On Mon, 2003-06-02 at 16:01, Tom Ward wrote:
>  I'd been misled because of some sources
> saying that you shouldn't use bzImages on particularly slow machines, you
> should use vmlinuzes because the decompression time is a problem - with
> the implication of bzip2 because it can be quite disturbingly slow on old
> machines. But I guess gzip -9 (from the Makefile) is going to be pretty slow
> itself...

gzip -9 is the compression command...

the gzip decompression code is pretty fast - to the extent where I would
suspect you might find that its faster to load the compressed code from
disk and decompress it than to load a larger (uncompressed version)
straight from disk.... however there are other things happening - you
have to relocate the code so you have somewhere to do the decompression
and get the kernel into the right place in memory.

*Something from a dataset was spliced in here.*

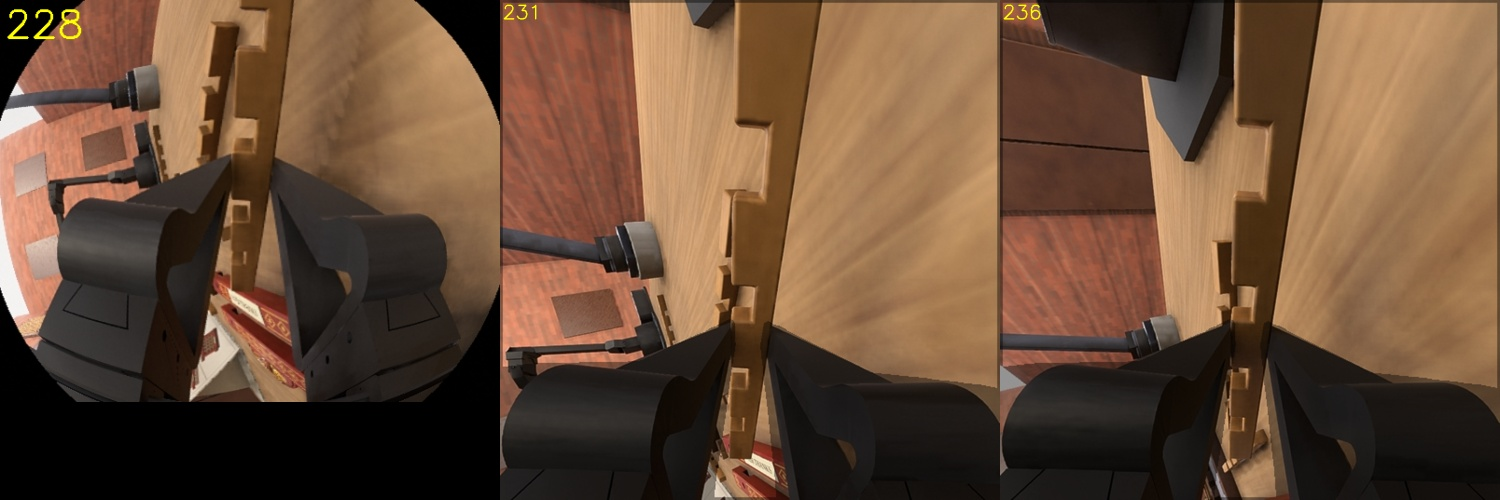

Going back to the original query, the gcc build process used (as in I
haven't done a gcc build myself for a few years) to have a utility it
used to compare the output of the stage2 and stage3 builds (self check
on the compiler - which should be able to build itself sanely and
consistantly).  Some architectures, including the MIPs R3000 which I
generally used, had an object format which included timestamps in, and
so the comparison program was needed to skip the variant parts in those
files.

Could be worth having a look at this.

Personally I think I'd mod the errant macros to take their settings from
a file, and then distribute that file (which is basically your internal
version stamp) as part of the source package.

	Nigel.
--
[ Nigel Metheringham           Nigel.Metheringham@InTechnology.co.uk ]
[ - Comments in this message are my own and not ITO opinion/policy - ]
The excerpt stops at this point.